Dalian and Singapore iron-ore futures fell on Tuesday, sharply reversing gains made earlier in the session, after a spokesperson for China's state planner said the country would keep reducing steel output this year.
Adding to concerns over demand prospects for the key steelmaking raw material, China's steel production hub Tangshan implemented another round of Covid-19 lockdowns in four districts for at least three days from Tuesday, the local government said in a statement.
The most-traded September iron-ore on China's the Dalian Commodity Exchange ended daytime trade 3.3% lower at 887 yuan ($139.18) a tonne, after touching a two-week high of 942 yuan earlier in the session.
On the Singapore Exchange, the most-active May contract was down 2.3% at $151.35 a tonne, as of 07:05 GMT.
Top steel producer China will reduce crude steel output this year, after slashing production in 2021 in line with its goal to control carbon emissions, said a spokeswoman for China's state planner, the National Development and Reform Commission.
Expectations for additional policy support for the world's second-largest economy, which faces risks of a sharp slowdown due to the lockdowns and headwinds brought on by the Ukraine war, have pushed Dalian iron-ore prices up by more than 30% this year.
However, the timing and extent of the anticipated additional stimulus measures remain uncertain.
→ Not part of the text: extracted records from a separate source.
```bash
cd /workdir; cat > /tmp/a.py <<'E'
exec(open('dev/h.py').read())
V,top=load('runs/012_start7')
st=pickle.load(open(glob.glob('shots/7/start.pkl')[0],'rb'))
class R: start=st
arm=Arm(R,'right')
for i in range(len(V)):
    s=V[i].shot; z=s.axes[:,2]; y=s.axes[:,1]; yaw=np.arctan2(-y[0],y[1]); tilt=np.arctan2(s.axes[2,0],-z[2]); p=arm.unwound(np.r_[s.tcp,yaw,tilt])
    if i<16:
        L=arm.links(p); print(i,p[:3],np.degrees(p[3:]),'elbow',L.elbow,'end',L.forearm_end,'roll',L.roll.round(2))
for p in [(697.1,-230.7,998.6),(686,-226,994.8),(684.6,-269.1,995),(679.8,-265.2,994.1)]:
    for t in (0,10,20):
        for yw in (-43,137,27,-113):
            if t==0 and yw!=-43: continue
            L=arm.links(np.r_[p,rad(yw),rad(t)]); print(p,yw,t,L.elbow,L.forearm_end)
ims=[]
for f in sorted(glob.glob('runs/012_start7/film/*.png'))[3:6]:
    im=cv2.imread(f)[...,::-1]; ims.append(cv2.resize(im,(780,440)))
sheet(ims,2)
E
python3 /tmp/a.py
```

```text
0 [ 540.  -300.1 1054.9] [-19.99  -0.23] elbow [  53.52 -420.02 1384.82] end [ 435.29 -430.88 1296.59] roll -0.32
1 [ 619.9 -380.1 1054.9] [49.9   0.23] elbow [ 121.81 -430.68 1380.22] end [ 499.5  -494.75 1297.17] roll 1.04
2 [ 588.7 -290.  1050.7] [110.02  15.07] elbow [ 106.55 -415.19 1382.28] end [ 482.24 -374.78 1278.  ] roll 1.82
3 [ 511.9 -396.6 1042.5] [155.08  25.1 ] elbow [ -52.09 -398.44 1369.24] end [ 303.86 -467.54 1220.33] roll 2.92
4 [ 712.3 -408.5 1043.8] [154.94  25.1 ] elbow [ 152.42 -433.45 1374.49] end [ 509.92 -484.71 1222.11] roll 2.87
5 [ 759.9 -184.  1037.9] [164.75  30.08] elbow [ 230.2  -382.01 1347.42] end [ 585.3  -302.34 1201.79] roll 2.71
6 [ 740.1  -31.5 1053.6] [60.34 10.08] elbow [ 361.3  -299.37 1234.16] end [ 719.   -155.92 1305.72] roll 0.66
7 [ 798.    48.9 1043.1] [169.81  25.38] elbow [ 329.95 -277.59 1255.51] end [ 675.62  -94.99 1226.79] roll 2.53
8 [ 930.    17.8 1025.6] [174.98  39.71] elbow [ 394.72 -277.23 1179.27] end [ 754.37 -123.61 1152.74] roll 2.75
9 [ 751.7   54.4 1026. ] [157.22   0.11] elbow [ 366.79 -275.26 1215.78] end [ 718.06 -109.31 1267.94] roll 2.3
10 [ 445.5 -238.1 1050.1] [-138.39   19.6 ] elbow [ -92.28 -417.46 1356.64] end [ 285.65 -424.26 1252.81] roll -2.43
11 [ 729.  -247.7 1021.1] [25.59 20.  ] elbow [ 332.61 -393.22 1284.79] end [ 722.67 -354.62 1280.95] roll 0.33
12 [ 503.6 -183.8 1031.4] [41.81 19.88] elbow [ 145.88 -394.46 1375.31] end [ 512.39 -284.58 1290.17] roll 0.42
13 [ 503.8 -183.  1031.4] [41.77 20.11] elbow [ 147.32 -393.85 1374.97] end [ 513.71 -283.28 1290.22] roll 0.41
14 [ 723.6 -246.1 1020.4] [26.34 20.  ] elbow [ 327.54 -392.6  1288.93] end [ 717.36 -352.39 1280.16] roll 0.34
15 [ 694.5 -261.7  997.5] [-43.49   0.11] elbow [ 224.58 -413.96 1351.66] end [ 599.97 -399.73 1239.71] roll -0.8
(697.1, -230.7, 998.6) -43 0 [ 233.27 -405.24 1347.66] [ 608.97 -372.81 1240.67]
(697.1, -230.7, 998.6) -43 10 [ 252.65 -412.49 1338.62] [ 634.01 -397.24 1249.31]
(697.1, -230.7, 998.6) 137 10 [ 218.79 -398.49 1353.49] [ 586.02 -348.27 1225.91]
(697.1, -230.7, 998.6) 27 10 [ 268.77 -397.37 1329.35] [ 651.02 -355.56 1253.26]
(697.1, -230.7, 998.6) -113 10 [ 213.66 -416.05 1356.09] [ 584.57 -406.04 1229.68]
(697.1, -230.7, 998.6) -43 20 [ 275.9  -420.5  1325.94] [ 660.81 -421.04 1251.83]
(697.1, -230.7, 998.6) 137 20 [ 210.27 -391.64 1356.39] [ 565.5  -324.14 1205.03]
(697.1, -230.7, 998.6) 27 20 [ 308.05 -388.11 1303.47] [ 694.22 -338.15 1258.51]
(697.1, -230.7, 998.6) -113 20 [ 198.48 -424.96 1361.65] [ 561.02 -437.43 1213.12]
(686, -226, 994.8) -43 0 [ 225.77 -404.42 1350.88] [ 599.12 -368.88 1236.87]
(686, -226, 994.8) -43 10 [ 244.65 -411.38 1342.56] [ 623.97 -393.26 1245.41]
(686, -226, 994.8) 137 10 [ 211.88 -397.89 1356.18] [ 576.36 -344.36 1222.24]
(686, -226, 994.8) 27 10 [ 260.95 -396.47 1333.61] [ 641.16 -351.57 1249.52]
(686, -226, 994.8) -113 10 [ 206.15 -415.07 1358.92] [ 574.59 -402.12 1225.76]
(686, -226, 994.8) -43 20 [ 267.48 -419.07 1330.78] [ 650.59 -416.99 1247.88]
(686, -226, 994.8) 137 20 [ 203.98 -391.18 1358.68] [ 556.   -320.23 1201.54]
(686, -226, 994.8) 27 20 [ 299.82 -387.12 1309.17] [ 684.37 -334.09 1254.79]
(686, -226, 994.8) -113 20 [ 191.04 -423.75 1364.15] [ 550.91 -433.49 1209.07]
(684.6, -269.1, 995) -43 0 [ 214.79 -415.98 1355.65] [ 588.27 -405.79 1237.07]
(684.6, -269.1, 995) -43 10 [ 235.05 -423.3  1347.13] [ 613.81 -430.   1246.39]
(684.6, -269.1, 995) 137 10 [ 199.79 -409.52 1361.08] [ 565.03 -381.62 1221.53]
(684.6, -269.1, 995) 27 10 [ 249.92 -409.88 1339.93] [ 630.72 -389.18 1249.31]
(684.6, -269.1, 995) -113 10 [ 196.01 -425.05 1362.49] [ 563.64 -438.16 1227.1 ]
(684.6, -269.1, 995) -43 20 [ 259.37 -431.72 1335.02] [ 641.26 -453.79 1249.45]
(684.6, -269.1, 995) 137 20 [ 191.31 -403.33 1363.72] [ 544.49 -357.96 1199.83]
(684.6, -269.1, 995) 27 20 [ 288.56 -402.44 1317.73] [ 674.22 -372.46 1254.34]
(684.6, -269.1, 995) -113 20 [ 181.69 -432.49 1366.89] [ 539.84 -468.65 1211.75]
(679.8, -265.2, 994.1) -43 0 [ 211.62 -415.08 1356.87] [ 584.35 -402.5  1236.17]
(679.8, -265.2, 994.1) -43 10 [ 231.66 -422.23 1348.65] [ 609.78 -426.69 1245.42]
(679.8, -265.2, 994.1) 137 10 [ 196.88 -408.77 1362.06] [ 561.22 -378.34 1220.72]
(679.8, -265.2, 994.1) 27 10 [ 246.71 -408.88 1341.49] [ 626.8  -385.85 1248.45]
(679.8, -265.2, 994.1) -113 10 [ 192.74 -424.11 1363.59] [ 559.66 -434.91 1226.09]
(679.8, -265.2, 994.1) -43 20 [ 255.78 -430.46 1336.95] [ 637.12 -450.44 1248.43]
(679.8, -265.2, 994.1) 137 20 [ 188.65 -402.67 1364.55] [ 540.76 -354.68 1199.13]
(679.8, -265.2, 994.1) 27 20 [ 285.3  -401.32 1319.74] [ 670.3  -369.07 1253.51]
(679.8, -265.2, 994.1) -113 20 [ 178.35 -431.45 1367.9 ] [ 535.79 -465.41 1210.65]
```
Chinese authorities are walking a tight rope as they try to stimulate growth without endangering price stability.
"It remains to be seen how extensive the Chinese policy response will be," J.P. Morgan economists wrote in a note.
"Slower Chinese growth is expected to linger into 3Q before rebounding, raising the risk of near-term spillovers to regional trading partners and commodity exporters," they said.
Construction steel rebar on the Shanghai Futures Exchange slipped 0.4%, while hot-rolled coil SHHCcv1 ended flat. Stainless steel climbed 3%.
Dalian coking coal slid 4.4% and coke shed 3.2%.